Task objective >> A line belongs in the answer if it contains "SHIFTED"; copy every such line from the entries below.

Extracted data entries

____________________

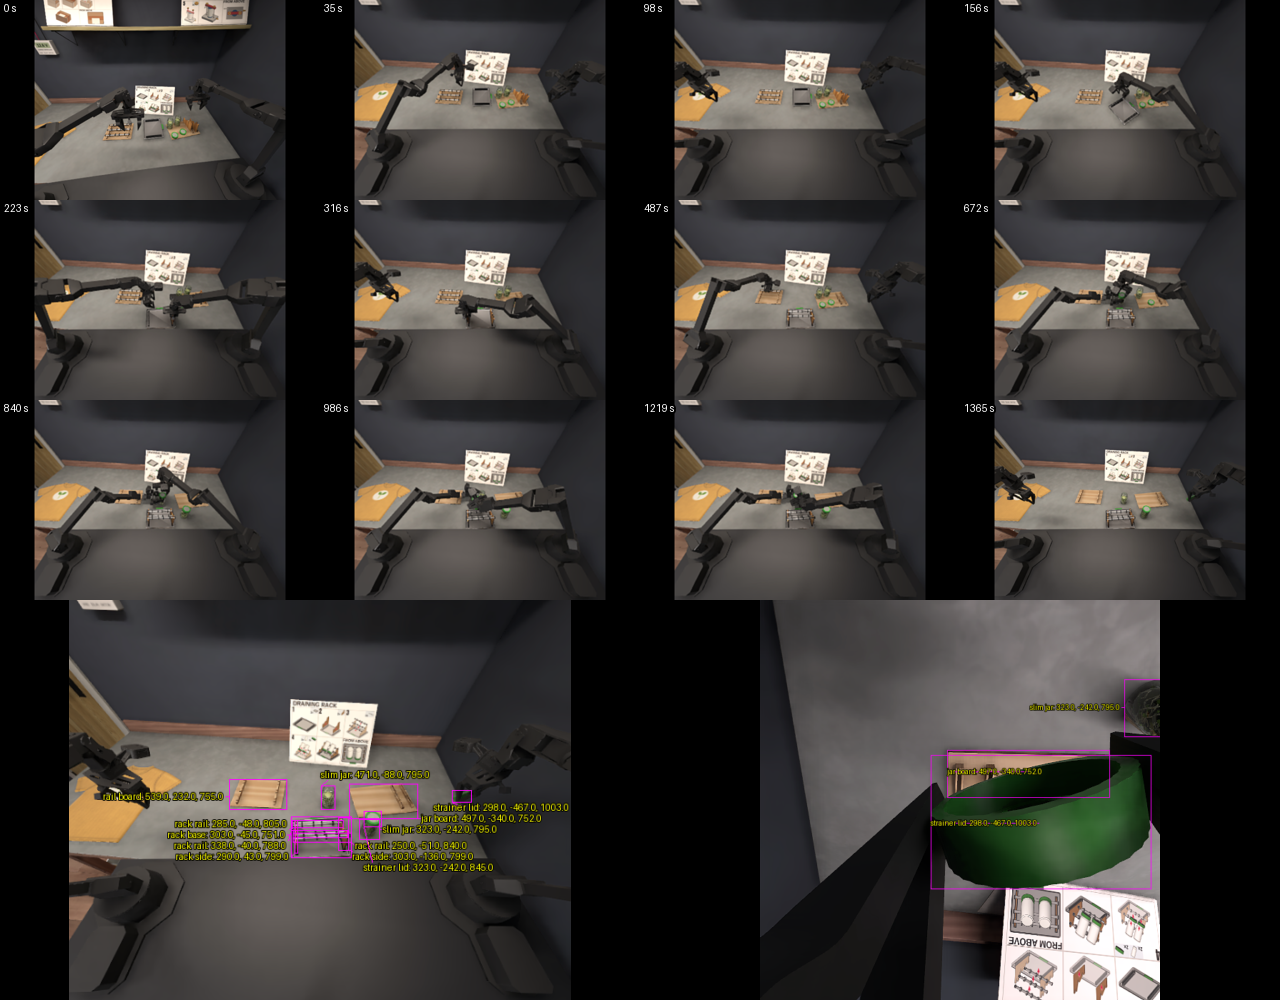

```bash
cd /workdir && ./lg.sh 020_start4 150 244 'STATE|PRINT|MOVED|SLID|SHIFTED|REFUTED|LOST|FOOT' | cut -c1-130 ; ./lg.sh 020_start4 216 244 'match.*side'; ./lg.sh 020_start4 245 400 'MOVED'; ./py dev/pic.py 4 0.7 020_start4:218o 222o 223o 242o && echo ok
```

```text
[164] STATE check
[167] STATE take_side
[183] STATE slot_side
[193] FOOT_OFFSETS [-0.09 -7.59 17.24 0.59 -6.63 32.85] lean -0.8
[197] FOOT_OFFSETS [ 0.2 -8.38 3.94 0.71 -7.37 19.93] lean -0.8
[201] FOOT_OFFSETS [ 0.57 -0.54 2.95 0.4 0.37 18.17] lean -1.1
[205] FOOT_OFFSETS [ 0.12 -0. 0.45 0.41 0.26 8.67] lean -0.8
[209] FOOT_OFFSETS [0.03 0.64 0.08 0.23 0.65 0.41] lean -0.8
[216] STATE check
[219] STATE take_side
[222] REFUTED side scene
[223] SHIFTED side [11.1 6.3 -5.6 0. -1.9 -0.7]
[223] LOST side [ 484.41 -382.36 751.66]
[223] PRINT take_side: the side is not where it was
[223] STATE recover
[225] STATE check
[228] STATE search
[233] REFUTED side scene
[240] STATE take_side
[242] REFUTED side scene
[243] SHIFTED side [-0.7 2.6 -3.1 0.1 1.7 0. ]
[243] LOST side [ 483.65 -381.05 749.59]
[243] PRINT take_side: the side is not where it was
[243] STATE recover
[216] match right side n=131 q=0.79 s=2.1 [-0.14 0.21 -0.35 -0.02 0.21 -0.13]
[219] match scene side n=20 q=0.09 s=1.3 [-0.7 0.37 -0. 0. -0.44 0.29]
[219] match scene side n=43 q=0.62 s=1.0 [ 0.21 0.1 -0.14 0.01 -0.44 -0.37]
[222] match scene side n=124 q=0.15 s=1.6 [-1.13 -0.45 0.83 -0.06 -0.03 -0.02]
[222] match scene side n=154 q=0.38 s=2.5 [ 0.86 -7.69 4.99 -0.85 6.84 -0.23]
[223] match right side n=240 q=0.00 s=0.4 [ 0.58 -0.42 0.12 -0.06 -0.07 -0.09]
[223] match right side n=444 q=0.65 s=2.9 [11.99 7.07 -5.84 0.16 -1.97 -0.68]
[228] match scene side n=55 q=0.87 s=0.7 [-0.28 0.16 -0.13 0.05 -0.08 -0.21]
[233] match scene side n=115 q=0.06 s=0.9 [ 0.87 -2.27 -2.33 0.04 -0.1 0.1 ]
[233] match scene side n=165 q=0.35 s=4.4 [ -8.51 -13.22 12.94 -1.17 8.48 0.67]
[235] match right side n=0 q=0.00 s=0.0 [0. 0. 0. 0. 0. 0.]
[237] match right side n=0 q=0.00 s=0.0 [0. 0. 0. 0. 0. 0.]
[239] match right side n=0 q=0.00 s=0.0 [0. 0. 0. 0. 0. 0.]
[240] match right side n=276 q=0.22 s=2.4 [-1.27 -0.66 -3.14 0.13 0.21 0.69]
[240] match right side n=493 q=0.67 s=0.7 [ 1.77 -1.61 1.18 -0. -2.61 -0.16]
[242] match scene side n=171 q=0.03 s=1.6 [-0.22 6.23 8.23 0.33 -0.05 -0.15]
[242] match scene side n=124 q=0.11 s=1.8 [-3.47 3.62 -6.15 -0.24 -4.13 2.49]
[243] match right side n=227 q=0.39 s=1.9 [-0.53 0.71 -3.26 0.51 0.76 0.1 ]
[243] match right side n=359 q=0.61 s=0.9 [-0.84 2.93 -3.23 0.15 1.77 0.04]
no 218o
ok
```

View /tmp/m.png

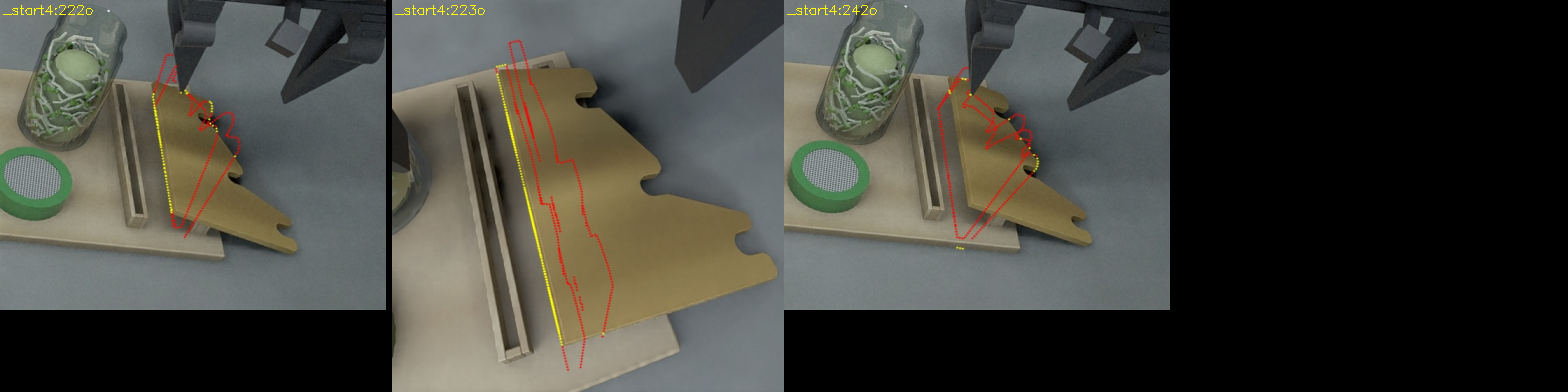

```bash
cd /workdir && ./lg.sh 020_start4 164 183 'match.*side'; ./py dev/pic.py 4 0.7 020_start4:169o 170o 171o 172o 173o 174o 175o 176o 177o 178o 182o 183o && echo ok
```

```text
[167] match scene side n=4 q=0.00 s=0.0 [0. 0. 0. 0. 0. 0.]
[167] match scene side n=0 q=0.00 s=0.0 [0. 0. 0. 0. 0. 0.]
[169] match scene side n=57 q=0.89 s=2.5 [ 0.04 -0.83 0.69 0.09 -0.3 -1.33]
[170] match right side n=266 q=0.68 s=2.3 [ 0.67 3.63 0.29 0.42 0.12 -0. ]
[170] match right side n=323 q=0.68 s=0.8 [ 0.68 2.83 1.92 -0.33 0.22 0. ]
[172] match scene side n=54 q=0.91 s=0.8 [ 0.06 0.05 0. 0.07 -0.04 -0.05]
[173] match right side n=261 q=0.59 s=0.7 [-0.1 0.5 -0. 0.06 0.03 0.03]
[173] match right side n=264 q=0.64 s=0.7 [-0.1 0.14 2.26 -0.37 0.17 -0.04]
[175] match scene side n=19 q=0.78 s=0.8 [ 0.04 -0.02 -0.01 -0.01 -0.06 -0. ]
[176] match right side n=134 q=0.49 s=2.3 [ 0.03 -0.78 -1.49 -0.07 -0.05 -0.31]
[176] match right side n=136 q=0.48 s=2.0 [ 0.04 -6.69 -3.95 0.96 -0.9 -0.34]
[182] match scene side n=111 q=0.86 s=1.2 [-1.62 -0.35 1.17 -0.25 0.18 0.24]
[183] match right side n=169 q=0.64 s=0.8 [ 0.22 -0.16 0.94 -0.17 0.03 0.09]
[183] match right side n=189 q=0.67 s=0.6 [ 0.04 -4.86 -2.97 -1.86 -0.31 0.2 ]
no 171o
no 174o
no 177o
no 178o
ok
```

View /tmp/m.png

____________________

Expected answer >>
cd /workdir && ./lg.sh 020_start4 150 244 'STATE|PRINT|MOVED|SLID|SHIFTED|REFUTED|LOST|FOOT' | cut -c1-130 ; ./lg.sh 020_start4 216 244 'match.*side'; ./lg.sh 020_start4 245 400 'MOVED'; ./py dev/pic.py 4 0.7 020_start4:218o 222o 223o 242o && echo ok
[223] SHIFTED side [11.1 6.3 -5.6 0. -1.9 -0.7]
[243] SHIFTED side [-0.7 2.6 -3.1 0.1 1.7 0. ]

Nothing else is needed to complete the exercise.